One day, when I refused to hear an importunate tenant, and declared that I had been persecuted with petitioners ever since my arrival, and that I was absolutely tired to death, the man answered, “True for ye, my lard; and it’s a shame to be troubling you this way. Then, may be, it’s to Mr. M’Leod I’ll go? Sure the agent will do as well, and no more about it. Mr. M’Leod will do every thing the same way as usual.”
“Mr. M’Leod will do every thing!” said I, hastily: “no, by no means.”
“Who will we speak to, then?” said the man.
“To myself,” said I, with as haughty a tone as Louis XIV. could have assumed, when he announced to his court his resolution to be his own minister. After this intrepid declaration to act for myself, I could not yield to my habitual laziness. So much had my pride been hurt, as well as my other feelings, by Captain Crawley’s conduct, that I determined to show the world I was not to be duped a second time by an agent.
When, on the day appointed, Mr. M’Leod came to settle accounts with me, I, with an air of self-important capability, as if I had been all my life used to look into my own affairs, sat down to inspect the papers; and, incredible as it may appear, I went through the whole at a sitting, without a single yawn; and, for a man who never before had looked into an account, I understood the nature of debtor and creditor wonderfully well: but, with my utmost desire to evince my arithmetical sagacity, I could not detect the slightest error in the accounts; and it was evident that Mr. M’Leod was not Captain Crawley; yet, rather than believe that he could be both an agent and an honest man, I concluded, that if he did not cheat me out of my money, his aim was to cheat me out of power; and, fancying that he wished to be a man of influence and consequence in the county, I transferred to him instantly the feelings that were passing in my own mind, and took it for granted that he must be actuated by a love of power in every thing that he did apparently for my service.
About this time I remember being much disturbed in my mind, by a letter which Mr.
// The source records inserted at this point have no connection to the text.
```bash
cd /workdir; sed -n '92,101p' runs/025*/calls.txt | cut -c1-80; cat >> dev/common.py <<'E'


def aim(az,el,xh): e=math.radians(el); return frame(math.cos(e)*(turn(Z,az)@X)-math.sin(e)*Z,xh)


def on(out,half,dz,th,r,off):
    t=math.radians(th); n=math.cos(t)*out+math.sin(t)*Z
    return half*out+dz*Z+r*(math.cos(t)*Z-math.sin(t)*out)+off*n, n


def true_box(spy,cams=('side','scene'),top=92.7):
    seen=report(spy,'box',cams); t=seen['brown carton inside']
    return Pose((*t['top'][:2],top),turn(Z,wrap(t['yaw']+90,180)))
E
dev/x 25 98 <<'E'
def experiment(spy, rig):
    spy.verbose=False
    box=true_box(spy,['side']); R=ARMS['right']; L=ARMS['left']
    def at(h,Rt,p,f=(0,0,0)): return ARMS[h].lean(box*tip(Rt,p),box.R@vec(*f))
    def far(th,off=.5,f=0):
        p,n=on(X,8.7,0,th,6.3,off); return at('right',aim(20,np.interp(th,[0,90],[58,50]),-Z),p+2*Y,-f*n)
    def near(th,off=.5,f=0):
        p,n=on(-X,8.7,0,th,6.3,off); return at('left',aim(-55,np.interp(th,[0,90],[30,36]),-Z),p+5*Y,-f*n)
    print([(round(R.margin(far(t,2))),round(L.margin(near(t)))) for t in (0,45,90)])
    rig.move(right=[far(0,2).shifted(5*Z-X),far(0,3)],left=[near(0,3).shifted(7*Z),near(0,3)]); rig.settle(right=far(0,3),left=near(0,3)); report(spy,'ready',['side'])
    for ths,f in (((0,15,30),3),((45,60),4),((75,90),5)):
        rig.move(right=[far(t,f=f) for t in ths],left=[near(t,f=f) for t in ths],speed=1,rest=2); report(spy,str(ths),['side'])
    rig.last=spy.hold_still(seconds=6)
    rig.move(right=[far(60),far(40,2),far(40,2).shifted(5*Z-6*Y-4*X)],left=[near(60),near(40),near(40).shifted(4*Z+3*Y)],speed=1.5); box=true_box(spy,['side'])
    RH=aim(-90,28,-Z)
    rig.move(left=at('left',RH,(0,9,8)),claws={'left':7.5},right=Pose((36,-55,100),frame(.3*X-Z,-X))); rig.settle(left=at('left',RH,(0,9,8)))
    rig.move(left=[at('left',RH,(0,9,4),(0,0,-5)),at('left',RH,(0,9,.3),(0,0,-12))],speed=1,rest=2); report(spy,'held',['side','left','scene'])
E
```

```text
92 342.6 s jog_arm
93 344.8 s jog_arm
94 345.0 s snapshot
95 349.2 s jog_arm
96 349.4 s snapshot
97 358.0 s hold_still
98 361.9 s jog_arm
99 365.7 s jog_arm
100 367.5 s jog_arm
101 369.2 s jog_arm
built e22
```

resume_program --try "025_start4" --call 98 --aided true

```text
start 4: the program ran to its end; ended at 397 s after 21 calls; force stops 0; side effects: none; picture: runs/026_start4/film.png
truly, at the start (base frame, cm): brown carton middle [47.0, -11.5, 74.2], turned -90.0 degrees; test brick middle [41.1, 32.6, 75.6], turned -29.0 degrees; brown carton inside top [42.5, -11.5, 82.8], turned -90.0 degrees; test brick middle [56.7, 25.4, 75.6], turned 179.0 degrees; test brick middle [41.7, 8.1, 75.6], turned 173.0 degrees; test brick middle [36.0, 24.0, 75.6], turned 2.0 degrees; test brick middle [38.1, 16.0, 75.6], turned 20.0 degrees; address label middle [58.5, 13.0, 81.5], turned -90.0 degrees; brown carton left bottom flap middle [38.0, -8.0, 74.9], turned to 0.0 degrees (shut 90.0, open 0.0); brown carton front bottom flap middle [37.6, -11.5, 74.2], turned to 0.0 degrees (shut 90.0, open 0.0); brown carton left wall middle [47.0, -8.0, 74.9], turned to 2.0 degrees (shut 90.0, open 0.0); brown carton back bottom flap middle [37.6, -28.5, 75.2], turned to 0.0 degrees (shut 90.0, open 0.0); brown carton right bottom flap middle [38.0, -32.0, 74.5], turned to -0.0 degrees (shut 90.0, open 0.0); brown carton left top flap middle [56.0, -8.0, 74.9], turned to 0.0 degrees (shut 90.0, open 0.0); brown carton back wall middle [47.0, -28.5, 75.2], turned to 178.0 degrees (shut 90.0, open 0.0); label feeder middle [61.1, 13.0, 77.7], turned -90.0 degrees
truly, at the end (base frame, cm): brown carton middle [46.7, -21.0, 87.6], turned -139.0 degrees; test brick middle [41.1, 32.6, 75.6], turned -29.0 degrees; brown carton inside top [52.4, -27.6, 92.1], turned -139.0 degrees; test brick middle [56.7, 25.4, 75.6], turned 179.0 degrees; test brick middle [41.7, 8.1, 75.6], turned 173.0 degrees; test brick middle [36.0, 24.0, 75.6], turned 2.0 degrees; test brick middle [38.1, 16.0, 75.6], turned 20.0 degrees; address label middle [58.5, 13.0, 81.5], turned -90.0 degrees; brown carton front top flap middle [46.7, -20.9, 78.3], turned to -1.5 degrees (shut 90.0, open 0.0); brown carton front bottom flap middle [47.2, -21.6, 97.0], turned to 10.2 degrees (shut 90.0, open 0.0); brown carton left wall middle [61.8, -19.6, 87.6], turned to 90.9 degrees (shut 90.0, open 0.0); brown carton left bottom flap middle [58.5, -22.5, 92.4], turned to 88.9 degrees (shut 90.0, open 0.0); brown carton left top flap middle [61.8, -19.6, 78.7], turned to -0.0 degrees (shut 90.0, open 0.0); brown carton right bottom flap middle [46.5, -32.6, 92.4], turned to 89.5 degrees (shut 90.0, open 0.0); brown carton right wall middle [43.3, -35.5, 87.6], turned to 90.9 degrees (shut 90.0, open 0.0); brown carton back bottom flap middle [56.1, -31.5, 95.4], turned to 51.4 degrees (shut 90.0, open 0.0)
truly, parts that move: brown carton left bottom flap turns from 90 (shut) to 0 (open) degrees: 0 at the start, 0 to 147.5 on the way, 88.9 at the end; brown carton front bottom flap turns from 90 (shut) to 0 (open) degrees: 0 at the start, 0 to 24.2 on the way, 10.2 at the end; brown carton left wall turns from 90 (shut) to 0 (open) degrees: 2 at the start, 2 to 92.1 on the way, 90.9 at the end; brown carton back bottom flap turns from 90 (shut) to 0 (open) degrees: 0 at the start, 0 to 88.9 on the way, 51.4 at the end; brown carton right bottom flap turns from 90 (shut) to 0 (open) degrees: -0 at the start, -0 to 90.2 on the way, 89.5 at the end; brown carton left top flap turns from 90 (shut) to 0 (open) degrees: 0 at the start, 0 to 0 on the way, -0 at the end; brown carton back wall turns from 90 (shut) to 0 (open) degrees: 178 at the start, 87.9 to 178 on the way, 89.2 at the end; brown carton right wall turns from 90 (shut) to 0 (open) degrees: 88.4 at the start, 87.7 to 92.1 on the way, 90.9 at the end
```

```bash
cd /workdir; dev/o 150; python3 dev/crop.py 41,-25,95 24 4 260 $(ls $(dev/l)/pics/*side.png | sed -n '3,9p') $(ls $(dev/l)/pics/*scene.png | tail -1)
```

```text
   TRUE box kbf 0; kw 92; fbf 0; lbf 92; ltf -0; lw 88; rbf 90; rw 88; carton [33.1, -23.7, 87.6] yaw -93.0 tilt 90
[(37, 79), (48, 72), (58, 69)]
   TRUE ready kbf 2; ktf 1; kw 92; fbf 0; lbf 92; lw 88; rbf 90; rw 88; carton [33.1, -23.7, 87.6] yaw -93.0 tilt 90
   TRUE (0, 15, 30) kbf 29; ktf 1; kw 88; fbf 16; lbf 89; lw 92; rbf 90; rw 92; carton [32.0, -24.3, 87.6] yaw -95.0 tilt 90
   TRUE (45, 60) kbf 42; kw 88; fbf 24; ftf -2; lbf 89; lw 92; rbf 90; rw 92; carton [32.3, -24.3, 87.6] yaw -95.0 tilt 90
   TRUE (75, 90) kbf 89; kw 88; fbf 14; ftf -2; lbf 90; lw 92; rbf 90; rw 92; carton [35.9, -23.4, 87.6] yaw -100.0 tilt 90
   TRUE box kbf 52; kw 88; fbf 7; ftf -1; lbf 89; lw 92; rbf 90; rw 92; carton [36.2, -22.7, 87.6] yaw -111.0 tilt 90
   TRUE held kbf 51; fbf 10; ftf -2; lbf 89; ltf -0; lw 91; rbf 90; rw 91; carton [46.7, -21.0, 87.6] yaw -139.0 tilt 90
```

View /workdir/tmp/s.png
M’Leod received in my presence, and of which he read to me only a part: I never rested till I saw the whole. The epistle proved well worth the trouble of deciphering: it related merely to the paving of my chicken-yard. Like the King of Prussia,[79] who was said to be so jealous of power, that he wanted to regulate all the mousetraps in his dominions, I soon engrossed the management of a perplexing multiplicity of minute insignificant details. Alas! I discovered to my cost, that trouble is the inseparable attendant upon power: and many times, in the course of the first ten days of my reign, I was ready to give up my dignity from excessive fatigue.
CHAPTER VIII.
Early one morning, after having passed a feverish night, tortured in my dreams by the voices and faces of the people who had surrounded me the preceding day, I was awakened by the noise of somebody lighting my fire. I thought it was Ellinor; and the idea of the disinterested affection of this poor woman came full into my mind, contrasted in the strongest manner with the recollection of the selfish encroaching people by whom, of late, I had been worried.